Ein überfälliger Nachruf auf eine unsägliche Diskussion…

28/11/2011

von Eulenspiegels Till

Es gibt hierzulande einige Sachverhalte, mit denen mensch grundsätzlich rechnen kann, mögen die Umstände auch noch so widrig sein. Zu ihnen zählen z.B. der tendenzielle Volksfestcharakter der ‚bürgerlichen Geh- Denken‘- Aktionen im Februar, das extrem folgenreiche Geplapper vom ‚Extremismus allerorten‘, wenn sich ‚ganz normale Deutsche‘ mal wieder zur letzten Exekutive einer Leistungs- und Verwertungslogik unter Standortvorzeichen aufschwingen oder eben das mit traumwandlerischer Sicherheit alle paar Monate wieder aus dem Hut hervorgezauberte Argument des NPD- Verbots.

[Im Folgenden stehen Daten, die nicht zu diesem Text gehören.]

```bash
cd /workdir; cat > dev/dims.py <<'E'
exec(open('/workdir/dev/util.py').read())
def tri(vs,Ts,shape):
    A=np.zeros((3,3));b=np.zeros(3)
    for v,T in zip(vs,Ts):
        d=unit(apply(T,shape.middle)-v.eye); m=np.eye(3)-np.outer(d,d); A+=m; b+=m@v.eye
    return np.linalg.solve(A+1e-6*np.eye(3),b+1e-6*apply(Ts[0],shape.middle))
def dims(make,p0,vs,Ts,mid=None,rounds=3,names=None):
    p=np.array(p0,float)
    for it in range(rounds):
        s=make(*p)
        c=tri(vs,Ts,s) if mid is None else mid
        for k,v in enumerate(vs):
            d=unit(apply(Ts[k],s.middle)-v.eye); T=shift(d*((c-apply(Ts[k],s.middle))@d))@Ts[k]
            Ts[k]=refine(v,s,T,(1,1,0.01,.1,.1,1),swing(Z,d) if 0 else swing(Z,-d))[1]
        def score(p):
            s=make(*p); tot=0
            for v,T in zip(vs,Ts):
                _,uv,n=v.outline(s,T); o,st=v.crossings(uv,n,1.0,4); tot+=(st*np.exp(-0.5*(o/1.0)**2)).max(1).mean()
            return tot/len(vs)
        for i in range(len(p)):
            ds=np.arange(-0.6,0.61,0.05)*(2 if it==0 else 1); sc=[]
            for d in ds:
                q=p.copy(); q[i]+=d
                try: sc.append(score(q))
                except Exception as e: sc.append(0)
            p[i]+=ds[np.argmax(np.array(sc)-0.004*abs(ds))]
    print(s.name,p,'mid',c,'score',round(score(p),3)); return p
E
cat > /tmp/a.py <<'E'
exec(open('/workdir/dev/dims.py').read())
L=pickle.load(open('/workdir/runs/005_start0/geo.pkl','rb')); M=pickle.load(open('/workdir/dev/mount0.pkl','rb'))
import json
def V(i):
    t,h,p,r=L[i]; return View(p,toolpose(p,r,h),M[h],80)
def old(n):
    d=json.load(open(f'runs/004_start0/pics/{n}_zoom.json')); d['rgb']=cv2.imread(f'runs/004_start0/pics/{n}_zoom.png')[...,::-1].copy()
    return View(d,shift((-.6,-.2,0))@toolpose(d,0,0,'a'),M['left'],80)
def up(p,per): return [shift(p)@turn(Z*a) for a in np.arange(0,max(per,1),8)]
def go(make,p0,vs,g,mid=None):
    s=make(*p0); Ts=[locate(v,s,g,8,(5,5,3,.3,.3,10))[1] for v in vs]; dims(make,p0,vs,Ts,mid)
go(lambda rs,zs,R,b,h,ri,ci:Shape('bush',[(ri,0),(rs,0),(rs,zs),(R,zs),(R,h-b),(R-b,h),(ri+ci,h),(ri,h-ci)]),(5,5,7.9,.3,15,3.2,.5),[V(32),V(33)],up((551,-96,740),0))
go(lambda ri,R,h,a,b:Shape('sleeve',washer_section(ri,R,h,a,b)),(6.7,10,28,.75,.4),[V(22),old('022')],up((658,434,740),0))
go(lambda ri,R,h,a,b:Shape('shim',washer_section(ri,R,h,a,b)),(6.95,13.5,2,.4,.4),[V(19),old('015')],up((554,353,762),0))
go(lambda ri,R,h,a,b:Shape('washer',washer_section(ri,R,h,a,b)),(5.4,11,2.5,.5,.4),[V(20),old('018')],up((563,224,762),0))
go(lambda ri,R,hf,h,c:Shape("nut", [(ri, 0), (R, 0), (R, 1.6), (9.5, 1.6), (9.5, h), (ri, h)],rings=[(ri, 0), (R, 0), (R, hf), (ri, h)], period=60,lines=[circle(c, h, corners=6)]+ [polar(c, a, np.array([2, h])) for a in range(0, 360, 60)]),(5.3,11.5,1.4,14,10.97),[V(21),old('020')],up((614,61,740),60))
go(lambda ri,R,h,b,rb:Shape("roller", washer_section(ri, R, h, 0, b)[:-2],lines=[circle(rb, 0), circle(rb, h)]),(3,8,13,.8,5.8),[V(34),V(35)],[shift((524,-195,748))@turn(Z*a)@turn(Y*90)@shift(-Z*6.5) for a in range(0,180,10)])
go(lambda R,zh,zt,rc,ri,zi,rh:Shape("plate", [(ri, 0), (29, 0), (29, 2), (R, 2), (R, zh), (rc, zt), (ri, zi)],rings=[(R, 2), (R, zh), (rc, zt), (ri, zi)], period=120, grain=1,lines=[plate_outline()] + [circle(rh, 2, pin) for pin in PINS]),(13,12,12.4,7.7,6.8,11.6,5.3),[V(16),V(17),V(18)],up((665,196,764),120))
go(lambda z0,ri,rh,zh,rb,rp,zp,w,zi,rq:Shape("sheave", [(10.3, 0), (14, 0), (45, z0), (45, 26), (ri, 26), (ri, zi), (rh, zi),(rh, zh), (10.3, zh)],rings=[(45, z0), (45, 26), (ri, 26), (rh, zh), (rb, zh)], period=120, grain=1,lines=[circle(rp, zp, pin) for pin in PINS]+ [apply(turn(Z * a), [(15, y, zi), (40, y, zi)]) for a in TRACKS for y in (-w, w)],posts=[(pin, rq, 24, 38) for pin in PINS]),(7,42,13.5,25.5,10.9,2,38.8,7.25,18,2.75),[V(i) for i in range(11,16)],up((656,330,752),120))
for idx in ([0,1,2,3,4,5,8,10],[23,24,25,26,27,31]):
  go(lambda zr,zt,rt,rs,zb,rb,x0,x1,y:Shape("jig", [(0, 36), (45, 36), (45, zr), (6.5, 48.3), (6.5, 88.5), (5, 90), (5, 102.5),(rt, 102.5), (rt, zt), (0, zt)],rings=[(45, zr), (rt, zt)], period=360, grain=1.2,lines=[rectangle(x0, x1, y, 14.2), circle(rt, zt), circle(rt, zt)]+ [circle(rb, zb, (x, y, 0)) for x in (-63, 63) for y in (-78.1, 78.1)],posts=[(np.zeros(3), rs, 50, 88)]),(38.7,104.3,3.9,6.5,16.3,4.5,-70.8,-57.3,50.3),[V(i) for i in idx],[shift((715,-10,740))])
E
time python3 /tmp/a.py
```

Diese Diskussion vor dem Hintergrund, dass es einen ganz massiv auftretenden Rechtsterror gibt in Deutschland, ist eine nachgerade klassisches Lehrstück von Selbstgefälligkeit und Doppelmoral. In (fast) jedem Falle wird sie in die falsche Richtung geführt, werden die falschen Fragen gestellt, werden die falschen Argumente in Anschlag gebracht. Warum?

Erstens kann nur den Leuten die Erkenntnis neu sein, dass es eine mörderische extreme Rechte in Deutschland gibt, die bisher die Augen verschlossen haben. Es setzt sich hier fort, was schon im Nachgang der Aufarbeitung von Shoah bzw. Holocaust hierzulande bis heute immer wieder und zutreffend festgehalten wird: wer sehen wollte, konnte es sehen.

Zweitens ist die enorm hohe Opferzahl von 182 ermordeten Menschen selbst für die Bundesrepublik zu niedrig veranschlagt. Zu ihnen wären noch 11 weitere Opfer zu zählen, die vor 1990 ermordet worden waren- selbst bei vorsichtigen Schätzungen.[1] Dem gegenüber steht mit der Ermordung des Präsidenten der Treuhandanstalt Detlev Karsten Rohwedder am 1.4.1991 durch die RAF ein linker Mord. Selbst wenn mensch das mörderische Treiben der RAF vor 1990 mit in die -an sich zynische- Aufrechnungslogik einbezieht,  kann doch nicht im Ernst eine Rede davon sein, dass ‚Rechts’extremismus“ äquivalent sein könne zum ‚Links’extremismus“.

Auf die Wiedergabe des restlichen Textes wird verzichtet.